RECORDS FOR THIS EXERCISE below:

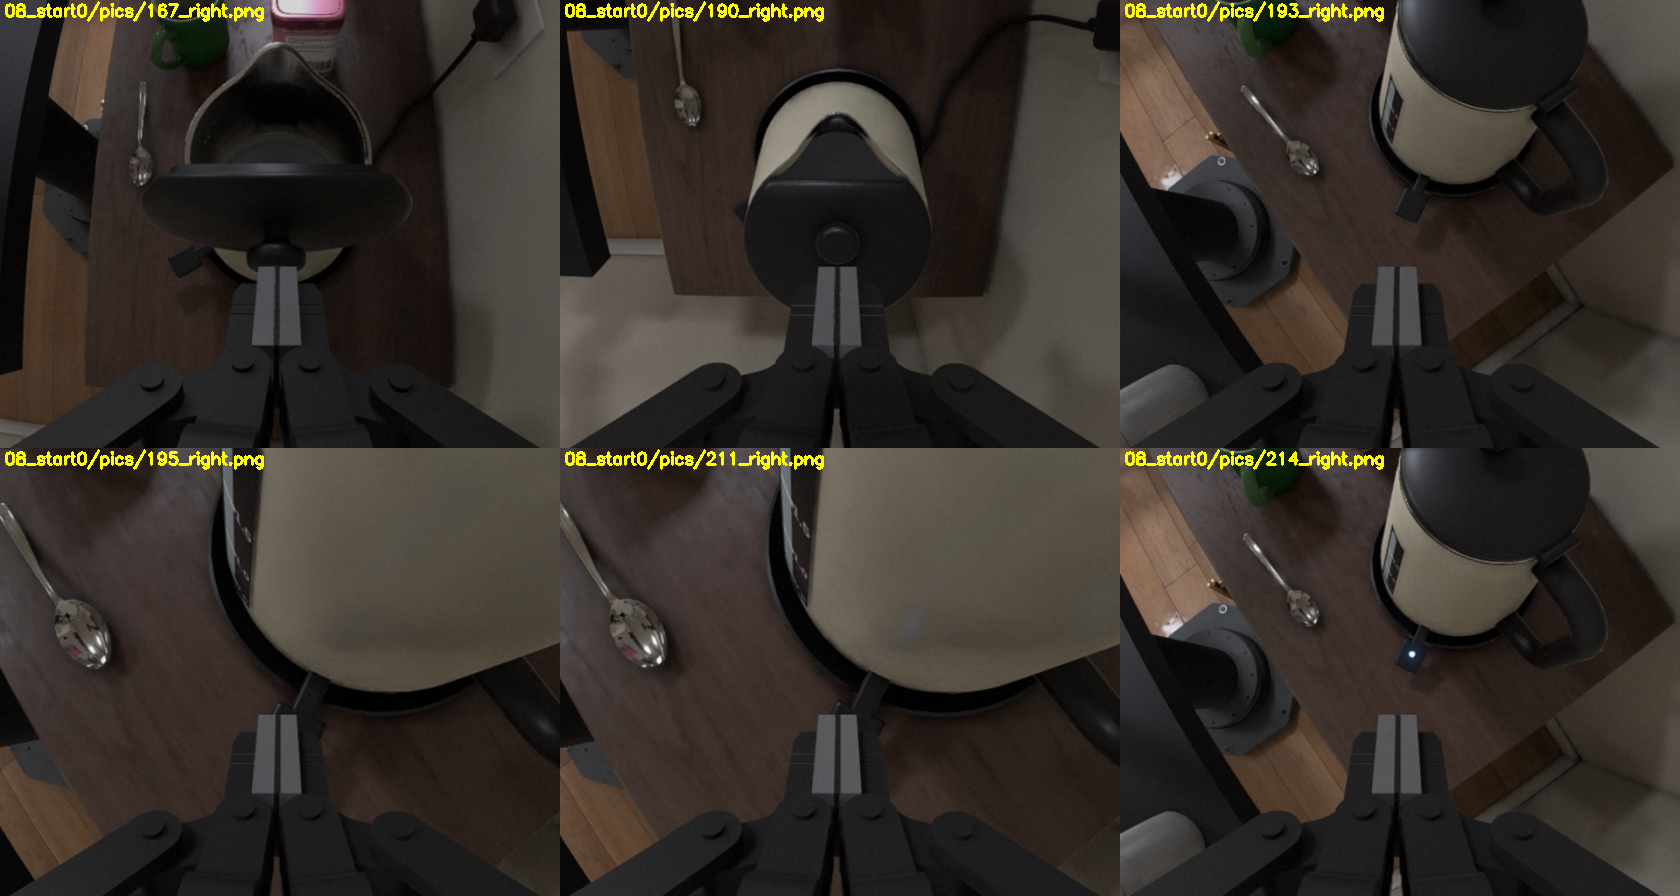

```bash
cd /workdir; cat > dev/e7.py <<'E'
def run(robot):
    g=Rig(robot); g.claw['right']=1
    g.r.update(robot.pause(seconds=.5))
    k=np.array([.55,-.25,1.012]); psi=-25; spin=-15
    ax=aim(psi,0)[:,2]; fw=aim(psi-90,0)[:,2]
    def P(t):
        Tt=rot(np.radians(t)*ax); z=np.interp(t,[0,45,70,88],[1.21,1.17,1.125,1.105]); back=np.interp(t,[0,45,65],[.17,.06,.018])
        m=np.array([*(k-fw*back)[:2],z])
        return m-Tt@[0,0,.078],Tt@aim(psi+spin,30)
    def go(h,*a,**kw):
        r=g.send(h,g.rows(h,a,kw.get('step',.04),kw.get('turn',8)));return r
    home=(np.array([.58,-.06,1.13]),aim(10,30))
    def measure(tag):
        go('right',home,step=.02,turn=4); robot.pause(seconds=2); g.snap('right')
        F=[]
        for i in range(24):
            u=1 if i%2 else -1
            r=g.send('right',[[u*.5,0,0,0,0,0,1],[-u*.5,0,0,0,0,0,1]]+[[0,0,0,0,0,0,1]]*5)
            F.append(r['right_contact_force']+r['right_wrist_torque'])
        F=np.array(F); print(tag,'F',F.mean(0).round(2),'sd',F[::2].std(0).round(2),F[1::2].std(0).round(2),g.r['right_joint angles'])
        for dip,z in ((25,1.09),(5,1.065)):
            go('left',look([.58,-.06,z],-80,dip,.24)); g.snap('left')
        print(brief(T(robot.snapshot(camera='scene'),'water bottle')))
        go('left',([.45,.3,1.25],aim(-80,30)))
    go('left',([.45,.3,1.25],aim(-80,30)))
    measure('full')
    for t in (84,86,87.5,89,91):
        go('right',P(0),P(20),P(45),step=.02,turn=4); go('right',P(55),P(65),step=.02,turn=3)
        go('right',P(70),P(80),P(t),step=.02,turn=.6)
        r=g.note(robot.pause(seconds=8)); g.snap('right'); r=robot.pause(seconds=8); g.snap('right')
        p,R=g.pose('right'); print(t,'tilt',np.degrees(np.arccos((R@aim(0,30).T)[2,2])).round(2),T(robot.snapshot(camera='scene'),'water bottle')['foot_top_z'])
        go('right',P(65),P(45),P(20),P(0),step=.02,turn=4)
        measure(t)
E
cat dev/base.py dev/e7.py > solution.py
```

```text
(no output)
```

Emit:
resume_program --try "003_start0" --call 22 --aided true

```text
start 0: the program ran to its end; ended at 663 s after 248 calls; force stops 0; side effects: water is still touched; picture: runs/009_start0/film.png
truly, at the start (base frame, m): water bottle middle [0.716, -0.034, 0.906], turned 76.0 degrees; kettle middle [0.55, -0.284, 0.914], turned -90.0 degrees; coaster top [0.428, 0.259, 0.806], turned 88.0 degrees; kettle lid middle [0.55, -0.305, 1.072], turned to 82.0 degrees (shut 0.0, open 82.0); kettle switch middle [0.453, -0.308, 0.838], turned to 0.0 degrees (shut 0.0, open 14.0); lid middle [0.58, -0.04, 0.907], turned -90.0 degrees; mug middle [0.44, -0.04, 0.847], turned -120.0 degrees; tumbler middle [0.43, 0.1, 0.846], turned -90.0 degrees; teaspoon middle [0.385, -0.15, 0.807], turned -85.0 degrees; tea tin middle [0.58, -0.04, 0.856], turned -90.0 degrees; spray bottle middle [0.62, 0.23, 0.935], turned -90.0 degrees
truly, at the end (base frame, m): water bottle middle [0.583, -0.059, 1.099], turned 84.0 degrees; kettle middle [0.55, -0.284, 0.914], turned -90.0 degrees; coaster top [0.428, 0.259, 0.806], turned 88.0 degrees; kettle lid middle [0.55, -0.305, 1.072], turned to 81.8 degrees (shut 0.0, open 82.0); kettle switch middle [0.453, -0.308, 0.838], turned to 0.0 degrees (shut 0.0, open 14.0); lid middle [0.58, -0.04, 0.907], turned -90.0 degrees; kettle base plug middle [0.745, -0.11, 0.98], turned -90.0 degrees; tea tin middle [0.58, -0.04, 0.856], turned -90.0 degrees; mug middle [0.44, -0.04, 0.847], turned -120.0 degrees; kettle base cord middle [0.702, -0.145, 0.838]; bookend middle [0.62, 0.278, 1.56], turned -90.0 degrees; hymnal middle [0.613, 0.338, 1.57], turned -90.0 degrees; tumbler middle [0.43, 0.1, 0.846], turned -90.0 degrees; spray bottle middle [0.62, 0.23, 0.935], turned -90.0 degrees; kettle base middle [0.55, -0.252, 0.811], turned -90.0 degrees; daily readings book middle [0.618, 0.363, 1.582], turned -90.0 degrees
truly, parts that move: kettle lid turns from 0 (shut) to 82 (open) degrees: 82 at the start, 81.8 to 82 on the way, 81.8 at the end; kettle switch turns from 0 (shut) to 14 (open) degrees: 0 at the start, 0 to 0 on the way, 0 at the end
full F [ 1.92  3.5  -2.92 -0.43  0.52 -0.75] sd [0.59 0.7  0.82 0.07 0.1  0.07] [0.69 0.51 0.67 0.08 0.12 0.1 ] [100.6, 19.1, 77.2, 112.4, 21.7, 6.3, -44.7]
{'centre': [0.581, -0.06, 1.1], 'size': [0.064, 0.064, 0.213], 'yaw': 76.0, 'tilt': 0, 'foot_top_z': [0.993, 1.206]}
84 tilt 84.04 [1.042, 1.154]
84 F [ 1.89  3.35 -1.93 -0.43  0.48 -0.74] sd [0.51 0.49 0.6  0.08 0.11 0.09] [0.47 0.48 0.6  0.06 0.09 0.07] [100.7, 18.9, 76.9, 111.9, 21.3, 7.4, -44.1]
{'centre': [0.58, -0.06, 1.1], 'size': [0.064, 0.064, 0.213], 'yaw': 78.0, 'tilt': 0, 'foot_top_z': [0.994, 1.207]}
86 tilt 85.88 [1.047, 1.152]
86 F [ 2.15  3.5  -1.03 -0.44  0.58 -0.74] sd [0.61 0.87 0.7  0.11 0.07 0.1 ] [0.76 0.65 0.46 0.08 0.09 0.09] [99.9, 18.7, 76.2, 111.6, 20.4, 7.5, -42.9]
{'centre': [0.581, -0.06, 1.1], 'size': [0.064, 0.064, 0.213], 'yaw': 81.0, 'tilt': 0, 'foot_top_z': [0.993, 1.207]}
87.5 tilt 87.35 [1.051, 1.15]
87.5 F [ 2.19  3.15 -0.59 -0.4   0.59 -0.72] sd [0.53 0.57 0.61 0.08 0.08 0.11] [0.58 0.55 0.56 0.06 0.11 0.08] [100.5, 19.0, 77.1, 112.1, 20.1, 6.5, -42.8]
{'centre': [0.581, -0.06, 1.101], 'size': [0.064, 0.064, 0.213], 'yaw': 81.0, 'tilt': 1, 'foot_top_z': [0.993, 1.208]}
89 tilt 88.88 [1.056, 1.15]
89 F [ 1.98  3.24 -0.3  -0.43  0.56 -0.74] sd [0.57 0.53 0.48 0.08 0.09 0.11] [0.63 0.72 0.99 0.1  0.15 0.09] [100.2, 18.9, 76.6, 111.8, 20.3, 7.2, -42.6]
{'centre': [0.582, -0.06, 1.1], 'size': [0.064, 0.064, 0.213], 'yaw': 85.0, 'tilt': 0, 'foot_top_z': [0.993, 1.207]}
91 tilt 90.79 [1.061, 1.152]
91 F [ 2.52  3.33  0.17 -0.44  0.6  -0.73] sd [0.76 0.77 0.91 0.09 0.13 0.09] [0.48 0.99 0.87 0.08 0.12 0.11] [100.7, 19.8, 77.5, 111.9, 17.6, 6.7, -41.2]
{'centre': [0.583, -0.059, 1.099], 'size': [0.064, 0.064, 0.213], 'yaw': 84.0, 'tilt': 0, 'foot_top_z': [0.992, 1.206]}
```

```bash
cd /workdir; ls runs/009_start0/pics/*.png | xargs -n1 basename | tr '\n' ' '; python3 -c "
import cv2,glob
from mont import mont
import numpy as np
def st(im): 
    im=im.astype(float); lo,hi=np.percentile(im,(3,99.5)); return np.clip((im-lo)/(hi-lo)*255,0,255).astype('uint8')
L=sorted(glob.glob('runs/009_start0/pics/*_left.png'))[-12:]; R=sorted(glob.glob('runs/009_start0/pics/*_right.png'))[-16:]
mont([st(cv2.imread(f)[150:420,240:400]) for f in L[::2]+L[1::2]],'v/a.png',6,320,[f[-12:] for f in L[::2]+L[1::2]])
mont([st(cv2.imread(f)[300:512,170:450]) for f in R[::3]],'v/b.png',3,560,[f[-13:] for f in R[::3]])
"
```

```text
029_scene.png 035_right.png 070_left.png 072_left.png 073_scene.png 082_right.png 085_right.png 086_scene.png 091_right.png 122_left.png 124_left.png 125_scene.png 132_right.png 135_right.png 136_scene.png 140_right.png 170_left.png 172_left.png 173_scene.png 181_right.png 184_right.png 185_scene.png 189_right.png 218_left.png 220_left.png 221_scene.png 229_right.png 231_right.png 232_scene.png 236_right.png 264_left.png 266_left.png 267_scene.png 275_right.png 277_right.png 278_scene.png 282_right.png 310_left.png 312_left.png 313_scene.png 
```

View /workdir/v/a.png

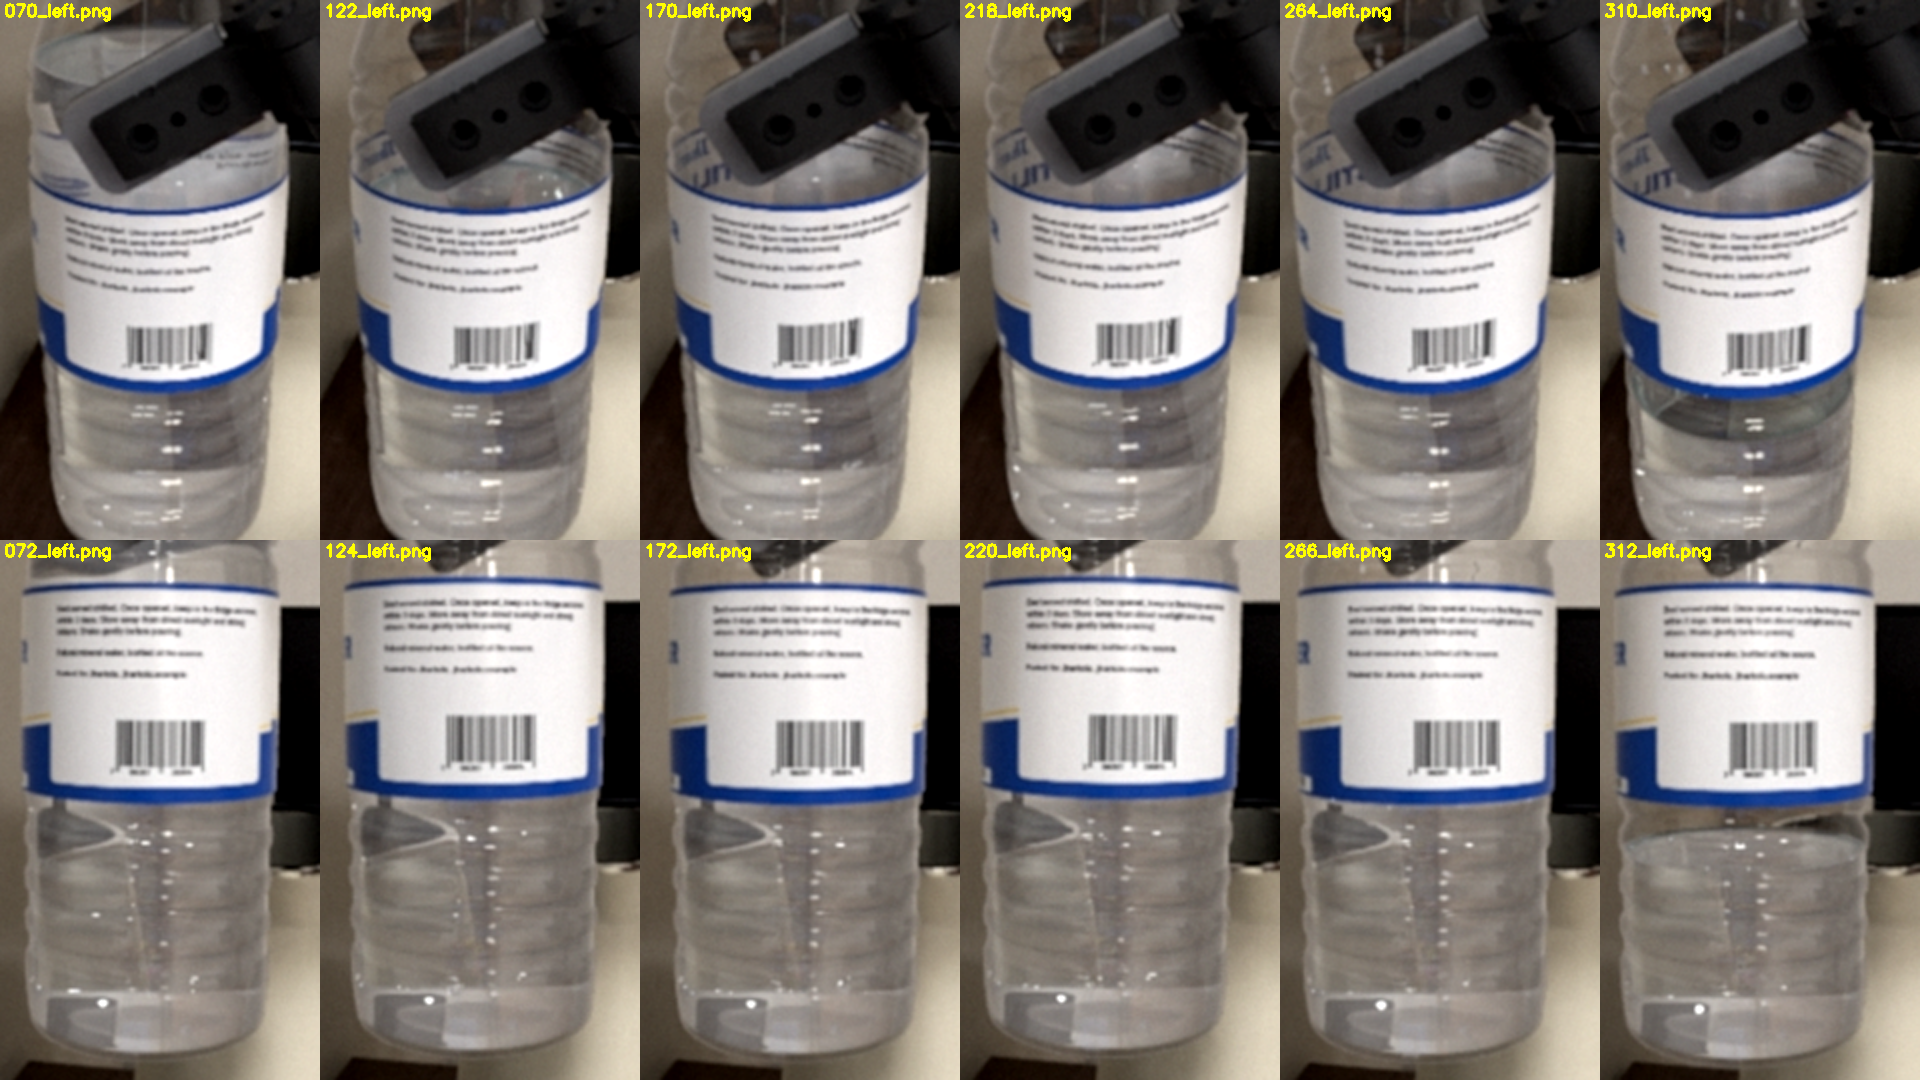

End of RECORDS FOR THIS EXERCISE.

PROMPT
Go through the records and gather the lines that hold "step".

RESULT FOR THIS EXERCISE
        r=g.send(h,g.rows(h,a,kw.get('step',.04),kw.get('turn',8)));return r
        go('right',home,step=.02,turn=4); robot.pause(seconds=2); g.snap('right')
        go('right',P(0),P(20),P(45),step=.02,turn=4); go('right',P(55),P(65),step=.02,turn=3)
        go('right',P(70),P(80),P(t),step=.02,turn=.6)
        go('right',P(65),P(45),P(20),P(0),step=.02,turn=4)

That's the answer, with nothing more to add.